Department of Veterans' Affairs
I still remember the day I joined, she was in drydock at the time but still you look up and there's this huge ship. When you consider it next to American ships it's tiny, however, pretty big to me. And we're in drydock, so we had to live on board, but you had to shower and use the ablutions ashore which was a bit of a pain, as you can imagine, because back in those days, we didn't have tanks that store all the grey water and black water, it just used to go over the side.
Now, people shock horror and things like that but back in those days, that is how it was done. The ships was actually designed in World War Two wasn't built until 55 and you can't change much of that, the plumbing and so forth without getting a new ship really. So while she was in drydock, you couldn't do that you had to go ashore and we used to have to live on the ship, doesn't matter.
The only reason you didn't is if you're married, and you could live off ship but if you're a single bloke like I was, you lived on the ship the whole time. She came out of drydock, we went to sea and once I got the hang of it, it was great and we did. she was always known as a bit of a jinx ship, you've probably heard about Melbourne, she unfortunately had two collisions back in 64 and 68 and a lot of people killed.
It has been proven that Melbourne was not at fault. The ships, the smaller ships drove straight underneath her, and you can't stop a carrier, so, but I thought immediately I thought, you know, I've really copped it here, I've got the crap job but I loved it, I absolutely loved it. The first sea posting, well, before you go to sea, before you deploy on a deployment, you have to do what's called workups and they prepare the ship for being at war.

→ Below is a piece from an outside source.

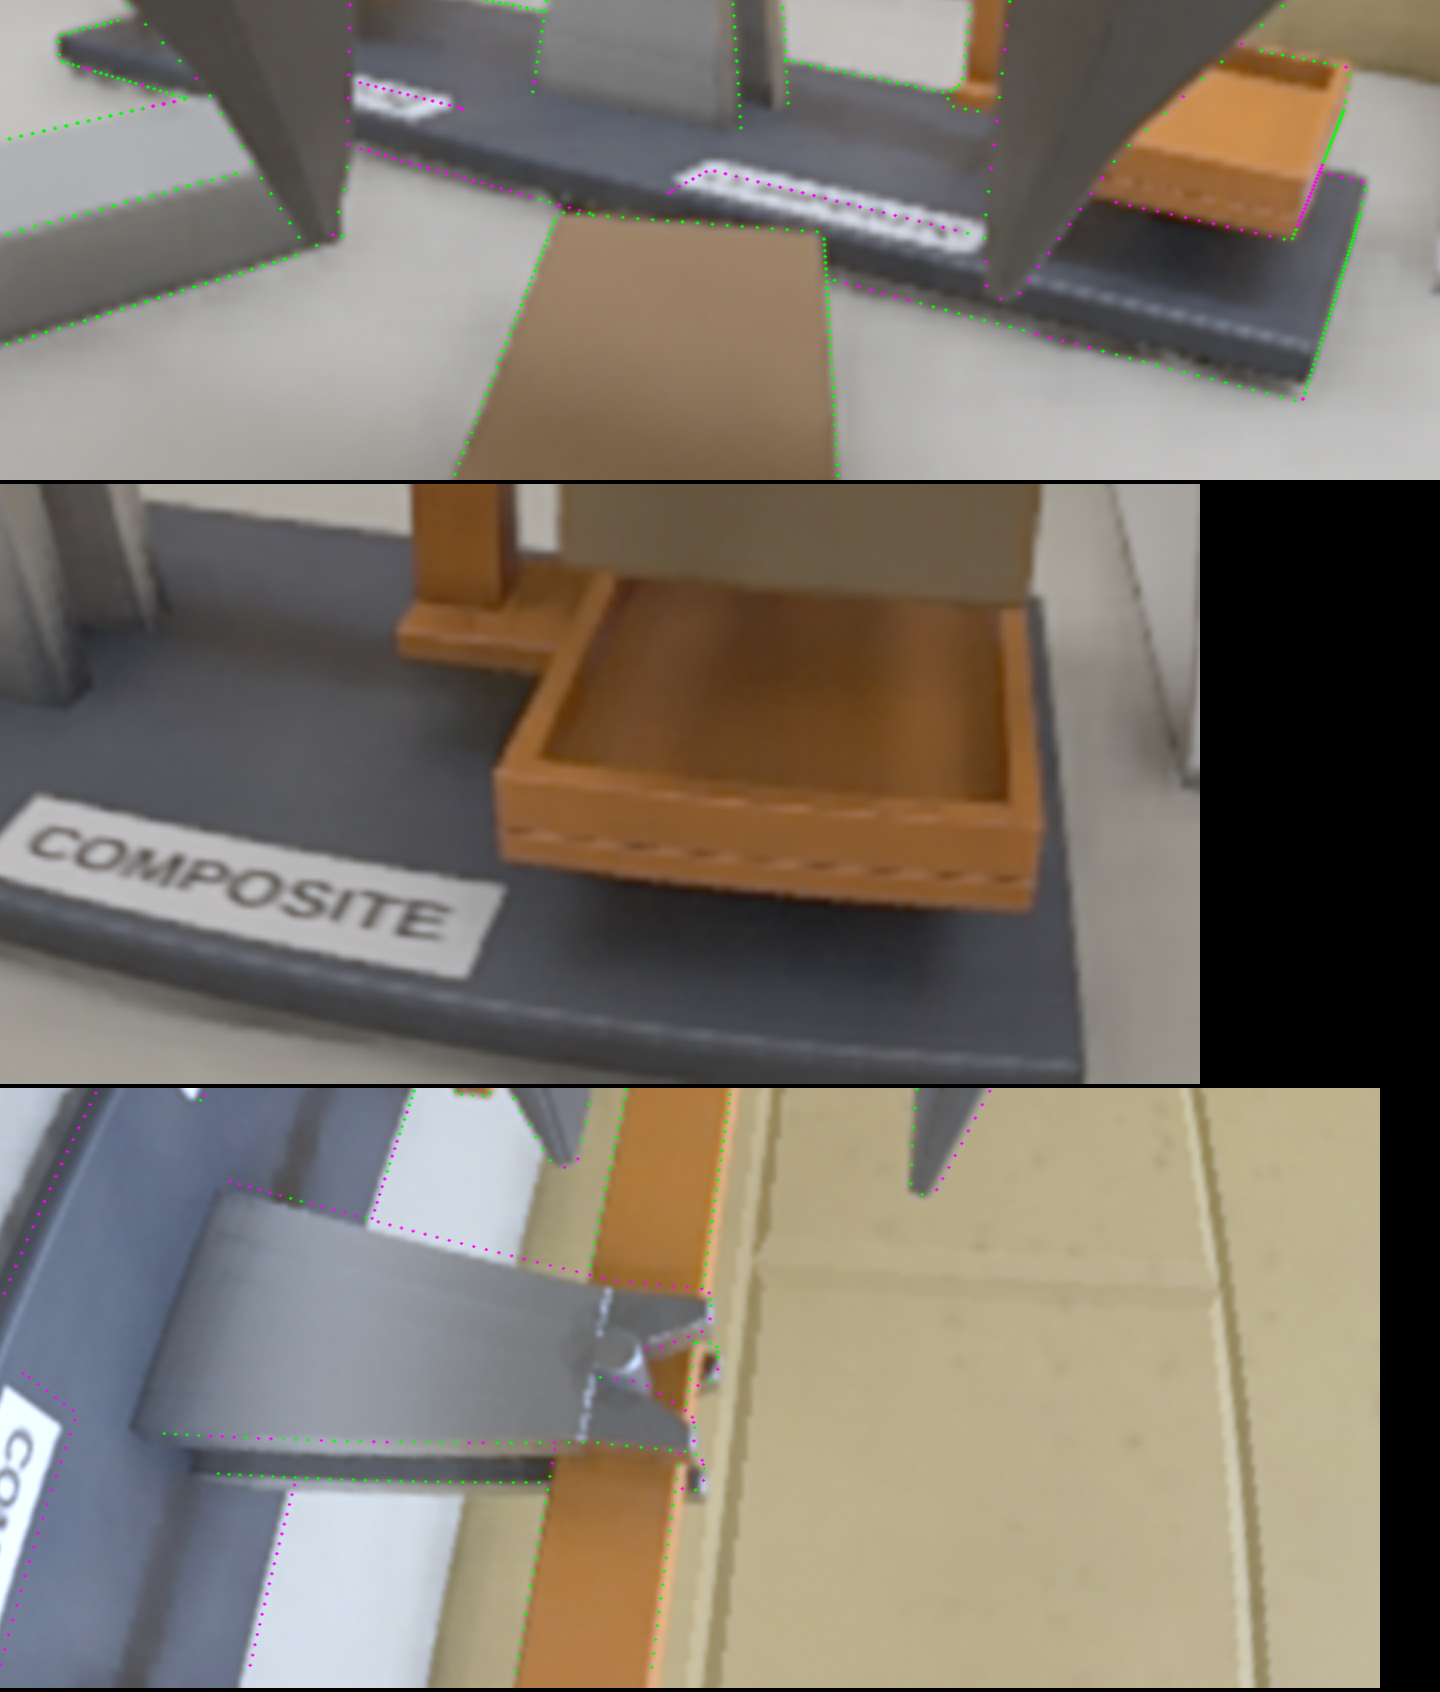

So you'll have other ships to practice with, you'll have gunnery, and of course, we had aircraft. So we're launching aircraft all the time, you'd be doing it 24 hours a day because that's how you do it. And so you had to get used to the fact that you'd be you might be the flight deck medic, which we've rotated through that, but I did it many times. And you have to be awake for 24 hours. And if you grab a quick kip while you could, you're allowed to have someone wake you up so that the medic could watch every launch and landing.
Now the reason we did that was because if there was an accident, and there were a few on board, and you're the medic, and you see what happens, it does give that little bit more information as to what might have happened to the crew person that's been injured. If something crashes into the deck and just blows up and fire, well, you know, you're gonna have burns and so forth and you can quickly give first aid at a point before you can get them to the sickbay.
So you have to watch every take-off and landing and that can be quite can get boring, but it can get very exciting very quickly and it did several times that I was on board, had a couple of planes crash and bits come flying off and flying down the deck which is not a good thing. But after you've done your work and you've passed the test, you have a team come on, like you have to pass the test.
So doesn't matter who the captain is, there's a team that come on, and they just do everything and check every department. And so we're always training. Even when we'd finish that you go somewhere else and you're always training. They'd suddenly pull a drill, fire drill at midnight or something, that's not a nice thing, but they would do it because it happens, stuff happens and you can get caught.